WHKT
- Portsmouth, Virginia; United States;
- Broadcast area: Hampton Roads
- Frequency: 1010 kHz

Programming
- Format: Christian talk

Ownership
- Owner: Chesapeake-Portsmouth Broadcasting Corporation
- Sister stations: WPMH; WJFV; WTJZ;

History
- First air date: December 12, 1971
- Last air date: January 3, 2023
- Former call signs: WPMH (1961–2004); WRJR (2004–2010); WPMH (2010–2021);
- Call sign meaning: "Hampton (Roads) (The Big) Kat" (location and former branding from 1650 AM)

Technical information
- Licensing authority: FCC
- Facility ID: 10759
- Class: B
- Power: 5,000 watts day; 449 watts night;
- Transmitter coordinates: 36°49′20″N 76°26′38″W﻿ / ﻿36.82222°N 76.44389°W

Links
- Public license information: Public file; LMS;

= WHKT =

Radio station in Portsmouth, Virginia

WHKT (1010 AM) was a radio station licensed to Portsmouth, Virginia, serving Hampton Roads. The station was owned by Chesapeake-Portsmouth Broadcasting Corporation.

==History==
Although the station's initial application for a construction permit was filed in 1960, it did not sign on until December 12, 1971, as WPMH. It was a daytimer, allowed to broadcast only from sunrise to sunset, to avoid interference with other radio stations. AM 1010 is a Canadian clear-channel frequency. Years later, the station was permitted to stay on the air around the clock, using a lower power at night.

===Expanded Band assignment===
On March 17, 1997, the Federal Communications Commission (FCC) announced that 88 stations had been given permission to move to newly available "Expanded Band" transmitting frequencies, ranging from 1610 to 1700 kHz, with WPMH authorized to move from 1010 to 1650 kHz.

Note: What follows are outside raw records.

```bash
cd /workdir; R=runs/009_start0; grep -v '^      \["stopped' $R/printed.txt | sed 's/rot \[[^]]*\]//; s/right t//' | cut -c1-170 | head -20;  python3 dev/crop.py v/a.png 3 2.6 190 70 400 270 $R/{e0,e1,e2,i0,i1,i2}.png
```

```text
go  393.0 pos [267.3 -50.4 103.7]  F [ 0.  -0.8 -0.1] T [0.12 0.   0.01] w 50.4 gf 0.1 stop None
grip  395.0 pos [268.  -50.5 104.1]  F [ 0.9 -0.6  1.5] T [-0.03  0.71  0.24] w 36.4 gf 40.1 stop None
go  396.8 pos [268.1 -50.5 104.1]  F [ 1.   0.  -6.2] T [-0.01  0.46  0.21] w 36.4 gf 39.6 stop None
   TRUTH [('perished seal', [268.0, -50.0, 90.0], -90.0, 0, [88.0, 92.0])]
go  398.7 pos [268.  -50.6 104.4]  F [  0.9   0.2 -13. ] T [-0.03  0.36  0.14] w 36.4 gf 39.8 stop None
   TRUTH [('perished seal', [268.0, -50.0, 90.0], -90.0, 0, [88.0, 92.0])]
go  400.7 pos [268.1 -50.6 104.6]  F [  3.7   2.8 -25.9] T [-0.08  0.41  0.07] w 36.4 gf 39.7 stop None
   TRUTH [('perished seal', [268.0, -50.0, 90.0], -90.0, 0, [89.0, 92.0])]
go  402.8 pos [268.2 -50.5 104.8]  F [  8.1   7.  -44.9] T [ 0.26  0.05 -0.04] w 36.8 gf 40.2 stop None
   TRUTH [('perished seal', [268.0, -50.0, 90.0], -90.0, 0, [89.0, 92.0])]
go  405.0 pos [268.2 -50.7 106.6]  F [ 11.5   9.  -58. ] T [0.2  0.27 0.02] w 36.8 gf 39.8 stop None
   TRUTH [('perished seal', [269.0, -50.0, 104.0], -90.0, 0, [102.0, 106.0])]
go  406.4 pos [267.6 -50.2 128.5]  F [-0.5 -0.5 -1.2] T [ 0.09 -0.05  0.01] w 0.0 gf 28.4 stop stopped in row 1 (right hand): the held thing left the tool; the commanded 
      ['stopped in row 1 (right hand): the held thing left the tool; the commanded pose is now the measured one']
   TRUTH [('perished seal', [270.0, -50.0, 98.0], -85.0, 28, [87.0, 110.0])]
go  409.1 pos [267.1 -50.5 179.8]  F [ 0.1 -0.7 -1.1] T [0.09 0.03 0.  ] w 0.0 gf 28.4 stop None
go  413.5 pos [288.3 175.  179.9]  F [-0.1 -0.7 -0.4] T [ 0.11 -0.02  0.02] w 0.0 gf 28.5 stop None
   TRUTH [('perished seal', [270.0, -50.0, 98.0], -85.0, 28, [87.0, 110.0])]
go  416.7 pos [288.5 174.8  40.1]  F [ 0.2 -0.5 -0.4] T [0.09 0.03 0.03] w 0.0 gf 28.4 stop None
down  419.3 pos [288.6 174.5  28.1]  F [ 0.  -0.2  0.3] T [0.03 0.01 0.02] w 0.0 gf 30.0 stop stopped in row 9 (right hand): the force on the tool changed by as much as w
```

A construction permit for the expanded band station, also in Portsmouth, was assigned the call sign WAWT on January 9, 1998, which was changed to WHKT the next month, to WTJZ in 2021, and to WJFV in 2022. The FCC's initial policy was that both the original station and its expanded band counterpart could operate simultaneously for up to five years, after which owners would have to turn in one of the two licenses, depending on whether they preferred the new assignment or elected to remain on the original frequency. However, this deadline has been extended multiple times, and both stations remained authorized for 26 years. One restriction was that the FCC has generally required paired original and expanded band stations to remain under common ownership.

===Later history===
In 2004, the call sign was changed to WRJR. Chesapeake-Portsmouth purchased WRJR from The Walt Disney Company, along with WHKT, in January 2010. In the interim, despite having previously brokered the station to Chesapeake-Portsmouth, Disney, in an FCC filing, stated that it took WRJR, along with five former Radio Disney stations slated to be sold (including WHKT), off the air on January 22. WRJR did not leave the air.

On July 1, 2010, the station's call sign was changed back to WPMH. On November 19, 2021, the call sign was changed to WHKT, in a swap that moved the call sign WHKT from AM 1270 to AM 1010, and WPMH from AM 1010 to AM 1270.

WHKT went silent on December 15, 2021, "due to the loss of its transmitter site". Responsibility for program origination of "The Lighthouse" religious format was assumed by WPMH on 1270 AM. WHKT briefly resumed operations on December 13, 2022, "utilizing equipment loaned by another broadcaster", but went silent again on January 4, 2023, because "that equipment had to be returned". On July 28, 2023, the FCC granted a request for the station to remain silent until January 4, 2024, while it worked to establish a new transmission site. The FCC cancelled the station’s license on January 3, 2024.